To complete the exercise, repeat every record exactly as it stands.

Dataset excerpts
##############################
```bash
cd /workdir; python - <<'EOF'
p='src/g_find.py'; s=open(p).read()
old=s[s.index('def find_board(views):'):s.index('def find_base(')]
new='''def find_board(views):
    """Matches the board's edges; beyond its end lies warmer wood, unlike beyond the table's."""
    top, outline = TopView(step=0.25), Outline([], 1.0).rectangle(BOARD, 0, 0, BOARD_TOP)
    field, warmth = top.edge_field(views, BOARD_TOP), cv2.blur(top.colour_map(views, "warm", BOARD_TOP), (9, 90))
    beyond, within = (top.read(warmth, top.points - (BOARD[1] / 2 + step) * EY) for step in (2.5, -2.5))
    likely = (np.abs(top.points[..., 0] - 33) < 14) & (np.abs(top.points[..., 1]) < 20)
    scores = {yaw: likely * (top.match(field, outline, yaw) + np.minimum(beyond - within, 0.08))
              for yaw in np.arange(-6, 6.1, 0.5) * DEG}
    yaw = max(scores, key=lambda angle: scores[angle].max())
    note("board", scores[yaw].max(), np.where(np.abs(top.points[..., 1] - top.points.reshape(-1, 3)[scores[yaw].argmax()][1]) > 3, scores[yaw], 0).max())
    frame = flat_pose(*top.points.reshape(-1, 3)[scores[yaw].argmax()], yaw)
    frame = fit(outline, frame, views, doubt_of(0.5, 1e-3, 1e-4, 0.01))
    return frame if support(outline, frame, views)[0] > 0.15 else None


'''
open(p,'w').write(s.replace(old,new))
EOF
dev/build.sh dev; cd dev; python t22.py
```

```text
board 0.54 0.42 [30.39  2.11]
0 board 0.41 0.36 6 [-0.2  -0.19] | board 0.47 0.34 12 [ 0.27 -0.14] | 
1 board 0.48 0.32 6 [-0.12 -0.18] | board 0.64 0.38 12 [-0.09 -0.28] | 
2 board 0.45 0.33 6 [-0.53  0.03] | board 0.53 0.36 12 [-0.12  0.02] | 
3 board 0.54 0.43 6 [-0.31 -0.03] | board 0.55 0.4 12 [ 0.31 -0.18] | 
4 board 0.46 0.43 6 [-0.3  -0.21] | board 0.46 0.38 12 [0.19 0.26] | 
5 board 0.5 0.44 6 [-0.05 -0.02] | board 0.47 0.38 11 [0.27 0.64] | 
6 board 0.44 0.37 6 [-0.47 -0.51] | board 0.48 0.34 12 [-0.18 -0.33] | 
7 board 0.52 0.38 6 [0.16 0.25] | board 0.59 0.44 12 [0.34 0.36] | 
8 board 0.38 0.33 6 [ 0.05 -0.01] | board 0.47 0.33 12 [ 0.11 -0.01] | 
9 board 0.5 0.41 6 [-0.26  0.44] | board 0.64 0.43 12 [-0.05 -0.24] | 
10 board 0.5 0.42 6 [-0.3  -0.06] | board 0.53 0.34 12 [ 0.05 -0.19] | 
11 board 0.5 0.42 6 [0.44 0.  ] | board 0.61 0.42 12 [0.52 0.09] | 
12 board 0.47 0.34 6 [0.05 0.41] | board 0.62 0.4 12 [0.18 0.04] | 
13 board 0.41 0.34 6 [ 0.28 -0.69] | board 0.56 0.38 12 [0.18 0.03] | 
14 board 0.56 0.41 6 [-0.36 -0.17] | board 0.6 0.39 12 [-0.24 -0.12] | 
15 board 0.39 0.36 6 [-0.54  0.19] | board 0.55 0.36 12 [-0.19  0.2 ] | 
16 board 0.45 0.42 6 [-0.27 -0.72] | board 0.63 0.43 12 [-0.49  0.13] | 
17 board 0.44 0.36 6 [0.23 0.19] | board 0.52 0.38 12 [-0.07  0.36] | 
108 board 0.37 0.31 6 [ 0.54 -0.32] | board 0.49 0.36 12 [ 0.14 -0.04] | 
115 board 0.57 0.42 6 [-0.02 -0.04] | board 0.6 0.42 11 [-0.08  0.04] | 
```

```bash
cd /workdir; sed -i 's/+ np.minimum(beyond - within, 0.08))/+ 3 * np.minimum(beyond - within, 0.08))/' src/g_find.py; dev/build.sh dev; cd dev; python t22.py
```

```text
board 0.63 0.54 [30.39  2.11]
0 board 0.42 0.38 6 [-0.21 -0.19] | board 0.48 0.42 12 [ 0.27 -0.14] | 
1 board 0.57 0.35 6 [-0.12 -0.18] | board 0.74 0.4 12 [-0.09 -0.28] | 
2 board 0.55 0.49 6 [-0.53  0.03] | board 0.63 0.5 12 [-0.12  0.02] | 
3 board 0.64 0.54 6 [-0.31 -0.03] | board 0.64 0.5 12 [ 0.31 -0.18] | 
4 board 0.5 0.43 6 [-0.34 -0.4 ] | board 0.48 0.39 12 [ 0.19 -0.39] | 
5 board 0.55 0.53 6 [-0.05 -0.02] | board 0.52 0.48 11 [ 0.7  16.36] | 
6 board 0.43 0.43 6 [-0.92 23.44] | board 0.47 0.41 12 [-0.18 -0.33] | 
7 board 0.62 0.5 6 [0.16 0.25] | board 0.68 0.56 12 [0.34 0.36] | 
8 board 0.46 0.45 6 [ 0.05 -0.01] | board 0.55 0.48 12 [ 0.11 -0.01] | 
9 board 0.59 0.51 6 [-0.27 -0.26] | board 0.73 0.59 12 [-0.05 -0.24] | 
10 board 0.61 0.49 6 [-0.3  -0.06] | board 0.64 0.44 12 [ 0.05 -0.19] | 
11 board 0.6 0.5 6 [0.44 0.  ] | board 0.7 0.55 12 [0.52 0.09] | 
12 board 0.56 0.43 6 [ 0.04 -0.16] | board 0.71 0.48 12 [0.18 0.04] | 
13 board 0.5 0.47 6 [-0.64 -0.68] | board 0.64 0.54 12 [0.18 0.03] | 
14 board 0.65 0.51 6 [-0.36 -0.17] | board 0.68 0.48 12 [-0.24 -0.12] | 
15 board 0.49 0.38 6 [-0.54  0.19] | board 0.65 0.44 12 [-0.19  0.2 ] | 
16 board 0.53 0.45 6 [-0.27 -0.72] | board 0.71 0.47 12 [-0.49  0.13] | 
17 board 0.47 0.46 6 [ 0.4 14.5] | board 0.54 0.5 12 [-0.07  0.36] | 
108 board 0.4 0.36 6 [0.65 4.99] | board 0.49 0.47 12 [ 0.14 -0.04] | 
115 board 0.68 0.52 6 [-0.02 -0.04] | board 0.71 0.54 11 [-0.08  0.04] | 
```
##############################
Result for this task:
```bash
cd /workdir; python - <<'EOF'
p='src/g_find.py'; s=open(p).read()
old=s[s.index('def find_board(views):'):s.index('def find_base(')]
new='''def find_board(views):
    """Matches the board's edges; beyond its end lies warmer wood, unlike beyond the table's."""
    top, outline = TopView(step=0.25), Outline([], 1.0).rectangle(BOARD, 0, 0, BOARD_TOP)
    field, warmth = top.edge_field(views, BOARD_TOP), cv2.blur(top.colour_map(views, "warm", BOARD_TOP), (9, 90))
    beyond, within = (top.read(warmth, top.points - (BOARD[1] / 2 + step) * EY) for step in (2.5, -2.5))
    likely = (np.abs(top.points[..., 0] - 33) < 14) & (np.abs(top.points[..., 1]) < 20)
    scores = {yaw: likely * (top.match(field, outline, yaw) + np.minimum(beyond - within, 0.08))
              for yaw in np.arange(-6, 6.1, 0.5) * DEG}
    yaw = max(scores, key=lambda angle: scores[angle].max())
    note("board", scores[yaw].max(), np.where(np.abs(top.points[..., 1] - top.points.reshape(-1, 3)[scores[yaw].argmax()][1]) > 3, scores[yaw], 0).max())
    frame = flat_pose(*top.points.reshape(-1, 3)[scores[yaw].argmax()], yaw)
    frame = fit(outline, frame, views, doubt_of(0.5, 1e-3, 1e-4, 0.01))
    return frame if support(outline, frame, views)[0] > 0.15 else None


'''
open(p,'w').write(s.replace(old,new))
EOF
dev/build.sh dev; cd dev; python t22.py
```

```text
board 0.54 0.42 [30.39  2.11]
0 board 0.41 0.36 6 [-0.2  -0.19] | board 0.47 0.34 12 [ 0.27 -0.14] | 
1 board 0.48 0.32 6 [-0.12 -0.18] | board 0.64 0.38 12 [-0.09 -0.28] | 
2 board 0.45 0.33 6 [-0.53  0.03] | board 0.53 0.36 12 [-0.12  0.02] | 
3 board 0.54 0.43 6 [-0.31 -0.03] | board 0.55 0.4 12 [ 0.31 -0.18] | 
4 board 0.46 0.43 6 [-0.3  -0.21] | board 0.46 0.38 12 [0.19 0.26] | 
5 board 0.5 0.44 6 [-0.05 -0.02] | board 0.47 0.38 11 [0.27 0.64] | 
6 board 0.44 0.37 6 [-0.47 -0.51] | board 0.48 0.34 12 [-0.18 -0.33] | 
7 board 0.52 0.38 6 [0.16 0.25] | board 0.59 0.44 12 [0.34 0.36] | 
8 board 0.38 0.33 6 [ 0.05 -0.01] | board 0.47 0.33 12 [ 0.11 -0.01] | 
9 board 0.5 0.41 6 [-0.26  0.44] | board 0.64 0.43 12 [-0.05 -0.24] | 
10 board 0.5 0.42 6 [-0.3  -0.06] | board 0.53 0.34 12 [ 0.05 -0.19] | 
11 board 0.5 0.42 6 [0.44 0.  ] | board 0.61 0.42 12 [0.52 0.09] | 
12 board 0.47 0.34 6 [0.05 0.41] | board 0.62 0.4 12 [0.18 0.04] | 
13 board 0.41 0.34 6 [ 0.28 -0.69] | board 0.56 0.38 12 [0.18 0.03] | 
14 board 0.56 0.41 6 [-0.36 -0.17] | board 0.6 0.39 12 [-0.24 -0.12] | 
15 board 0.39 0.36 6 [-0.54  0.19] | board 0.55 0.36 12 [-0.19  0.2 ] | 
16 board 0.45 0.42 6 [-0.27 -0.72] | board 0.63 0.43 12 [-0.49  0.13] | 
17 board 0.44 0.36 6 [0.23 0.19] | board 0.52 0.38 12 [-0.07  0.36] | 
108 board 0.37 0.31 6 [ 0.54 -0.32] | board 0.49 0.36 12 [ 0.14 -0.04] | 
115 board 0.57 0.42 6 [-0.02 -0.04] | board 0.6 0.42 11 [-0.08  0.04] | 
```

```bash
cd /workdir; sed -i 's/+ np.minimum(beyond - within, 0.08))/+ 3 * np.minimum(beyond - within, 0.08))/' src/g_find.py; dev/build.sh dev; cd dev; python t22.py
```

```text
board 0.63 0.54 [30.39  2.11]
0 board 0.42 0.38 6 [-0.21 -0.19] | board 0.48 0.42 12 [ 0.27 -0.14] | 
1 board 0.57 0.35 6 [-0.12 -0.18] | board 0.74 0.4 12 [-0.09 -0.28] | 
2 board 0.55 0.49 6 [-0.53  0.03] | board 0.63 0.5 12 [-0.12  0.02] | 
3 board 0.64 0.54 6 [-0.31 -0.03] | board 0.64 0.5 12 [ 0.31 -0.18] | 
4 board 0.5 0.43 6 [-0.34 -0.4 ] | board 0.48 0.39 12 [ 0.19 -0.39] | 
5 board 0.55 0.53 6 [-0.05 -0.02] | board 0.52 0.48 11 [ 0.7  16.36] | 
6 board 0.43 0.43 6 [-0.92 23.44] | board 0.47 0.41 12 [-0.18 -0.33] | 
7 board 0.62 0.5 6 [0.16 0.25] | board 0.68 0.56 12 [0.34 0.36] | 
8 board 0.46 0.45 6 [ 0.05 -0.01] | board 0.55 0.48 12 [ 0.11 -0.01] | 
9 board 0.59 0.51 6 [-0.27 -0.26] | board 0.73 0.59 12 [-0.05 -0.24] | 
10 board 0.61 0.49 6 [-0.3  -0.06] | board 0.64 0.44 12 [ 0.05 -0.19] | 
11 board 0.6 0.5 6 [0.44 0.  ] | board 0.7 0.55 12 [0.52 0.09] | 
12 board 0.56 0.43 6 [ 0.04 -0.16] | board 0.71 0.48 12 [0.18 0.04] | 
13 board 0.5 0.47 6 [-0.64 -0.68] | board 0.64 0.54 12 [0.18 0.03] | 
14 board 0.65 0.51 6 [-0.36 -0.17] | board 0.68 0.48 12 [-0.24 -0.12] | 
15 board 0.49 0.38 6 [-0.54  0.19] | board 0.65 0.44 12 [-0.19  0.2 ] | 
16 board 0.53 0.45 6 [-0.27 -0.72] | board 0.71 0.47 12 [-0.49  0.13] | 
17 board 0.47 0.46 6 [ 0.4 14.5] | board 0.54 0.5 12 [-0.07  0.36] | 
108 board 0.4 0.36 6 [0.65 4.99] | board 0.49 0.47 12 [ 0.14 -0.04] | 
115 board 0.68 0.52 6 [-0.02 -0.04] | board 0.71 0.54 11 [-0.08  0.04] | 
```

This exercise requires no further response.